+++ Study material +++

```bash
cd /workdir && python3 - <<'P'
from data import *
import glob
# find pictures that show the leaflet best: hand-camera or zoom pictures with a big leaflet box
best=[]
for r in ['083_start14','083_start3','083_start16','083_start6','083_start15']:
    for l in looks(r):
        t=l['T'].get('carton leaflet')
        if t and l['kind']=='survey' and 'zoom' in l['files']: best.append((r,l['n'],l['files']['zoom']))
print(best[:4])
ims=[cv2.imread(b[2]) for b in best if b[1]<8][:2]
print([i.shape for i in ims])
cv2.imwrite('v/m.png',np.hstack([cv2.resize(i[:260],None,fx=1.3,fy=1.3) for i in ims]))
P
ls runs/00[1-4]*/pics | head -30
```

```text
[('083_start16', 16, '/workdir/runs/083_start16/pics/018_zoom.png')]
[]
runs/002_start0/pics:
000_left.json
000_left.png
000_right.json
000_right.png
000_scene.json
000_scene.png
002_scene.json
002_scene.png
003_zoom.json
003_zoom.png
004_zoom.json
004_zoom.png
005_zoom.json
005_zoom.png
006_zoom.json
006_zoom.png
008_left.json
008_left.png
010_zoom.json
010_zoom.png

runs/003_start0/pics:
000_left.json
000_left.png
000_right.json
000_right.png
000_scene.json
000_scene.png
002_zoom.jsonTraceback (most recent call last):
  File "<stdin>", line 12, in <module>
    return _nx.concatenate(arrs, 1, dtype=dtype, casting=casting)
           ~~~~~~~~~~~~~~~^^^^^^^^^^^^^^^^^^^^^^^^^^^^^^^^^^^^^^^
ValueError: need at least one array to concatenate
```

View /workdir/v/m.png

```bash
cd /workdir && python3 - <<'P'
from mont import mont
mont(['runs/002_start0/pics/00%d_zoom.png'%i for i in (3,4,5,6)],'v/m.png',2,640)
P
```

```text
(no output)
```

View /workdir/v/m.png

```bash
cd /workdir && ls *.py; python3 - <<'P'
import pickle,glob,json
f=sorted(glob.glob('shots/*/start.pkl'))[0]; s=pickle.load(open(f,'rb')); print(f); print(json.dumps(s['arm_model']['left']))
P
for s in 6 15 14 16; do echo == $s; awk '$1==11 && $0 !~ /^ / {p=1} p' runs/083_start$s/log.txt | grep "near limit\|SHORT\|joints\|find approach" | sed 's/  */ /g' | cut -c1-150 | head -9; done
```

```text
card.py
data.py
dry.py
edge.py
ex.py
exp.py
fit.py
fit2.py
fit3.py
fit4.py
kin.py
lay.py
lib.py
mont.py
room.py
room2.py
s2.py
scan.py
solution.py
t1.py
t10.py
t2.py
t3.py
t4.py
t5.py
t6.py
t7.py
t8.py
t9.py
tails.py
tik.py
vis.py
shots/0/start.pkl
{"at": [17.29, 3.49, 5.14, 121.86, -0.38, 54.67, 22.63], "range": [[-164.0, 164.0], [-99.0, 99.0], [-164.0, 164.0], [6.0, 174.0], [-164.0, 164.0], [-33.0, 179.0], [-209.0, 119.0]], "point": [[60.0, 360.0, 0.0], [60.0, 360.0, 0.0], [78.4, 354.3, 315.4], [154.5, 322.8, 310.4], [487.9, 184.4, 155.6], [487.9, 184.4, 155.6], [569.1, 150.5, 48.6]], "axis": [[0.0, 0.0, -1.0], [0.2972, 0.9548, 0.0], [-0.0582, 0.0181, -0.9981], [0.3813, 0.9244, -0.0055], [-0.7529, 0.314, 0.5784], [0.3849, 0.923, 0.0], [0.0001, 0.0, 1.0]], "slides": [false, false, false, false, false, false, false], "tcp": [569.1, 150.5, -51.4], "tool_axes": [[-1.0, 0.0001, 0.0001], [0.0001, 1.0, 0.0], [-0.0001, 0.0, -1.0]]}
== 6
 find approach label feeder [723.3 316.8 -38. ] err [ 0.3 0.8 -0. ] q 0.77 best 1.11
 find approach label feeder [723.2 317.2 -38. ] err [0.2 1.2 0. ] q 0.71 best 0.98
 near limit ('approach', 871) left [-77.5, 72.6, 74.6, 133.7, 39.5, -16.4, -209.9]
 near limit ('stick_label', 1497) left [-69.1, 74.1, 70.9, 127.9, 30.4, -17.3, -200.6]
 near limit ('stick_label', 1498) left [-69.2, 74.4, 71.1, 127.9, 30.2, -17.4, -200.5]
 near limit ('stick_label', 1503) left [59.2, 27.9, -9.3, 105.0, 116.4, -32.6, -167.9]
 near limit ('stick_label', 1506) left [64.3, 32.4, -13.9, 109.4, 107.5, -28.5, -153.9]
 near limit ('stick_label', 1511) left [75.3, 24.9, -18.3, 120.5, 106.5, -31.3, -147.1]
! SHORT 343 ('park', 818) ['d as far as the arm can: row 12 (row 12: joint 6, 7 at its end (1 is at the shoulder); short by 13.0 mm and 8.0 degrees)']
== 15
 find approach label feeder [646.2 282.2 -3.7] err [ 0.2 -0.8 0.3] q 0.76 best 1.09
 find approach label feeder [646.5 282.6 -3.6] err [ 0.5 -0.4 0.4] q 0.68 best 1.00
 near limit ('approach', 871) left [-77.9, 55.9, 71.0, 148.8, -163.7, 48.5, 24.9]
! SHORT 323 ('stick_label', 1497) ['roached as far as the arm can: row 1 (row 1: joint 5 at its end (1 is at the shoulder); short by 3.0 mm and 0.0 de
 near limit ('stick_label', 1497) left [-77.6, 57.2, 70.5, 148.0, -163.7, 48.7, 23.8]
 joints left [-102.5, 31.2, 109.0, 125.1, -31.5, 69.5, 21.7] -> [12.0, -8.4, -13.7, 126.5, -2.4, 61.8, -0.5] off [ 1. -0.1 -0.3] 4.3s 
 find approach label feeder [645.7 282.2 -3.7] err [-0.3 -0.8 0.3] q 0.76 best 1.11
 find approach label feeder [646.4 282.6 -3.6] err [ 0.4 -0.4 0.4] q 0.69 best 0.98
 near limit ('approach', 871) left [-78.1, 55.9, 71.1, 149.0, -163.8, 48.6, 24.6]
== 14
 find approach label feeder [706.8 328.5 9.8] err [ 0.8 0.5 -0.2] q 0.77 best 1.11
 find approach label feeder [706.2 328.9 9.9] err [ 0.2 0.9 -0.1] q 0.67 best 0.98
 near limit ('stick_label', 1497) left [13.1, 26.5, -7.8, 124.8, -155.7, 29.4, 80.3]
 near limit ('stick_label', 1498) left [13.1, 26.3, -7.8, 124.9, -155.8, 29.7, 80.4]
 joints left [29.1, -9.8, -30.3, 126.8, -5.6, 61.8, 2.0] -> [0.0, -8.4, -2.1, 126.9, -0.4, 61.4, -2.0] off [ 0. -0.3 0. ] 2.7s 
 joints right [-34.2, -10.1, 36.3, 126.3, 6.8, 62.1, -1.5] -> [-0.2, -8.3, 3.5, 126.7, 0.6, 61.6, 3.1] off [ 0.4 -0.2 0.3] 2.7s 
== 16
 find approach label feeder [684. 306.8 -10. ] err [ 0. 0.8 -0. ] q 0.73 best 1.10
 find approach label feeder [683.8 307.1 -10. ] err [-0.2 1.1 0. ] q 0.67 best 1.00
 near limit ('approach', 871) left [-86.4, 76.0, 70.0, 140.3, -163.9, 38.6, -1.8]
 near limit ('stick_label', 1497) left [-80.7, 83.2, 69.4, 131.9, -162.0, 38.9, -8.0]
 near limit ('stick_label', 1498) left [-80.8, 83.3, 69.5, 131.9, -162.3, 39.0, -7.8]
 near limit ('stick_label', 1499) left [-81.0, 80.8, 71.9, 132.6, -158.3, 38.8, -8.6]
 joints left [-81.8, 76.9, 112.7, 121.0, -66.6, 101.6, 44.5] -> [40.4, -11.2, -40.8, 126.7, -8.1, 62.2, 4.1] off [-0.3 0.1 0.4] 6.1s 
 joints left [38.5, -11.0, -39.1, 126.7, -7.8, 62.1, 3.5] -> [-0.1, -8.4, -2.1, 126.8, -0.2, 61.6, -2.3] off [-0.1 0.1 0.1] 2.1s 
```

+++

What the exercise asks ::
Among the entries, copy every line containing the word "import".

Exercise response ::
from data import *
import glob
from mont import mont
import pickle,glob,json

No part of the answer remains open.